Se rendant compte de l’intérêt grandissant pour ce genre inédit, la société décide d’en faire son fond de commerce. Si la notion de scoring faisait déjà partie intégrante du shoot’em up dit traditionnel, les joueurs ont trouvé avec le manic un attrait encore plus grand. Le challenge est si corsé que les défis « classiques » comme le double play (contrôler deux vaisseaux en même temps) ou encore le 1CC (finir avec un seul crédit) s’en retrouvent davantage excitants, les sensations exacerbées.

Cave a ainsi mis au monde des hits prodigieux tels que Guwange en 1999, Espgaluda en 2003 ou Mushihime-Sama en 2004. D’ailleurs, le succès est tel que des séries ont découlé de la plupart de ces titres.

Mushihime-Sama Futari 1.5 ou l'enfer fait manic !

De l’émulation aux références intemporelles
Cependant, il n’y a pas que Cave qui se donne corps et âme pour le Danmaku et fleurissent des dizaines de softs rivaux surfant sur cette tendance. Parmi les plus notables, on se souvient de Radiant Silvergun (Treasure, 1998) qui, par sa réalisation et ses idées, est considéré par beaucoup comme le plus novateur des shoot’em up. Jouant sur plusieurs tableaux, il inclut de la réflexion, des éléments de RPG et de puzzle. Il met aussi en place deux principes ingénieux. Le scratching (aussi connu sous les termes grazing et buzzing) tout d’abord qui pousse à jouer avec la petitesse de la hitbox pour offrir des bonus si l’on frôle les projectiles ennemis. Ensuite, le chain qui encourage à détruire les ennemis de même couleur par paquet de trois en vue de décupler les points. Ikaruga, son successeur en 2001, reprend ce dernier tout en ajoutant un système basé sur des couleurs. D’une simple pression sur la touche adéquate, votre vaisseau change de polarité. Quand il est noir, il peut encaisser les attaques noires, n’est vulnérable qu’aux tirs blancs et se retrouve plus puissant face aux ennemis blancs. Et vice-versa. Tout simplement extraordinaire.

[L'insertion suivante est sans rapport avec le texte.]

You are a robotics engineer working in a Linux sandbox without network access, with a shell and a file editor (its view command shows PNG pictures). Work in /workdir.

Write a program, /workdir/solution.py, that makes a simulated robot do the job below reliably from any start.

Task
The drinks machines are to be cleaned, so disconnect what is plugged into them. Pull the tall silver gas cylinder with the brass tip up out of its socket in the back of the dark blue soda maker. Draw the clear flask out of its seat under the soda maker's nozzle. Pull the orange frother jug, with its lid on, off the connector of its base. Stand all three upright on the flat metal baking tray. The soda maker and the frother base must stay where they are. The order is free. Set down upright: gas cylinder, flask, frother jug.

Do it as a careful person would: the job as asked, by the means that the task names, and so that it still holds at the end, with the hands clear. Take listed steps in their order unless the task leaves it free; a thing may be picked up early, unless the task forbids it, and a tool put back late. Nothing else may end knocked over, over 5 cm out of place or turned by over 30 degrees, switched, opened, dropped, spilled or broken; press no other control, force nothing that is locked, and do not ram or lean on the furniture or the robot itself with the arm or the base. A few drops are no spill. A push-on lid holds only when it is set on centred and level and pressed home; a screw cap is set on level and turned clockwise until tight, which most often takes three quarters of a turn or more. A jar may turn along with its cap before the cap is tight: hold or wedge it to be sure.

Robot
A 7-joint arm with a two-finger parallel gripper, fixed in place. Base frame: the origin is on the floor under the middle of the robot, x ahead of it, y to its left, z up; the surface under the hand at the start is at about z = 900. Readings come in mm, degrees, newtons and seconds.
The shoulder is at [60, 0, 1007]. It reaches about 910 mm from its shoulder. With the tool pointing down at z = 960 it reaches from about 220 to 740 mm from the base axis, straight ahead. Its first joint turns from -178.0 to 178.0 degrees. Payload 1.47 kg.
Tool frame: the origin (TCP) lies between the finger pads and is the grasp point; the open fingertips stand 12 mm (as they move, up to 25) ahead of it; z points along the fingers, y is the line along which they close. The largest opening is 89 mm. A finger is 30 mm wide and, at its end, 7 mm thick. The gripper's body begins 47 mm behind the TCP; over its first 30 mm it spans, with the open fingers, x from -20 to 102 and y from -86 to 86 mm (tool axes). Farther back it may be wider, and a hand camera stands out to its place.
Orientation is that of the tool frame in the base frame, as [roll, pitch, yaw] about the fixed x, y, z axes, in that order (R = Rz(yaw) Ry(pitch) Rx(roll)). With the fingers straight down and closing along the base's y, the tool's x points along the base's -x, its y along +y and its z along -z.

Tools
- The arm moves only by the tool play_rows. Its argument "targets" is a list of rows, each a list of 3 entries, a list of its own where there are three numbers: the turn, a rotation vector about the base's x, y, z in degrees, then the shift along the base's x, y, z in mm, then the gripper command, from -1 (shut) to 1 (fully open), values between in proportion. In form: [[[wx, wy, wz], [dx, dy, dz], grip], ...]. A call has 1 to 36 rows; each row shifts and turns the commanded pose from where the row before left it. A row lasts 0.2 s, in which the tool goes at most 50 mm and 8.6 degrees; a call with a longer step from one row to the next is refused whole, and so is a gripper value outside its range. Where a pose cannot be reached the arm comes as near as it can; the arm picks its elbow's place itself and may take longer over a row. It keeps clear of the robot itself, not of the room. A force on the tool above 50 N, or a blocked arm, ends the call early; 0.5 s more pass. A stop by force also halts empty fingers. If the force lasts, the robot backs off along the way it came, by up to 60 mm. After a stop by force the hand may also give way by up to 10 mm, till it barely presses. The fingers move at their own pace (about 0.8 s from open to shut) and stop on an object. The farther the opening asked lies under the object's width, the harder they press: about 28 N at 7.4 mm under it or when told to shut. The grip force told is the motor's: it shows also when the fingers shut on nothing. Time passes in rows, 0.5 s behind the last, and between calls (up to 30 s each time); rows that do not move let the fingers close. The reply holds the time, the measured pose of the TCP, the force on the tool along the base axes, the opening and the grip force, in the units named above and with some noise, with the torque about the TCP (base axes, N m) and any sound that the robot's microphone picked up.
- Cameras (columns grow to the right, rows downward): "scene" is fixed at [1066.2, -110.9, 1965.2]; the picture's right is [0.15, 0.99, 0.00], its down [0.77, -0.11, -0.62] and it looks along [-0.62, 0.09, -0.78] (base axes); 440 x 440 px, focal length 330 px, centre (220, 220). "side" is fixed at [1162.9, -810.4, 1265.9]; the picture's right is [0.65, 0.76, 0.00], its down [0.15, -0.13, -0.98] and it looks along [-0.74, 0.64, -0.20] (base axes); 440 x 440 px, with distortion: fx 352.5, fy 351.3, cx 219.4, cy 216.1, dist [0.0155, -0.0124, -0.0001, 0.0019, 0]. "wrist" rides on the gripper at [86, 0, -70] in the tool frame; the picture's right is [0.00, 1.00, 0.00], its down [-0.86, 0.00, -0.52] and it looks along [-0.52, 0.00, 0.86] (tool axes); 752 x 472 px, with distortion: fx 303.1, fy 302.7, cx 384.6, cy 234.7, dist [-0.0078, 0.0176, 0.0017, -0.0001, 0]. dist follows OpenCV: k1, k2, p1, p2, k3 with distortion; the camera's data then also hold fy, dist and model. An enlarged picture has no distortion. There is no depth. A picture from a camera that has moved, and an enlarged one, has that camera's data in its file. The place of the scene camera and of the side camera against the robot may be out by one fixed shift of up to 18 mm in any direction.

Capcom réussit aussi à creuser son trou avec Gigawing en 1999, qui inspirera nombre de jeux avec son idée de bouclier réflecteur. Il réitère l’exploit avec une suite en 2000 mais on retiendra surtout l’impressionnant Mars Matrix : Hyper Solid Shooting, qui mixe à merveille plusieurs concepts, la même année.

Le très dynamique Mars Matrix de Capcom reste un monument du genre.
En dépit de cette formidable concurrence (et encore nous n’avons pas énuméré la totalité des talentueux candidats) ainsi que son côté confidentiel, Touhou Project reste à ce jour la série la plus suivie par les fans.

Voici une vidéo assez spectaculaire d'un double play sur Ikaruga, l'un des plus beaux joyaux du shoot'em up. Merci Treasure =)


Les atouts de Touhou
Ce qui enchante grandement dans ce projet c’est tout d’abord son univers. La région fictive de Gensoukyou (littéralement pays imaginaire) est peuplée par les démons, les esprits et autres monstres du folklore japonais. Connus sous l’appellation de youkai, ils terrorisent les terres limitrophes et persécutent les pauvres hères qui s’aventurent trop près de leur territoire. Le combat fait rage jusqu’à ce que les exorcistes (ou miko) du temple Hakurei, situé en bordure de Gensoukyou, scellent l’endroit. Désormais, plus personne ne peut y entrer ou en sortir sans passer par le sanctuaire. Cette contrée éloignée devient alors le théâtre d’affrontements dantesques entre youkai et miko. On est en plein cœur d’un Japon féodal où la technologie a depuis longtemps laissé place à la sorcellerie. Gensoukyou a tout d’un conte de fées. Un conte de filles même ! En effet, Touhou Project se distingue également en proposant des personnages féminins pour représenter les acteurs capitaux de la série.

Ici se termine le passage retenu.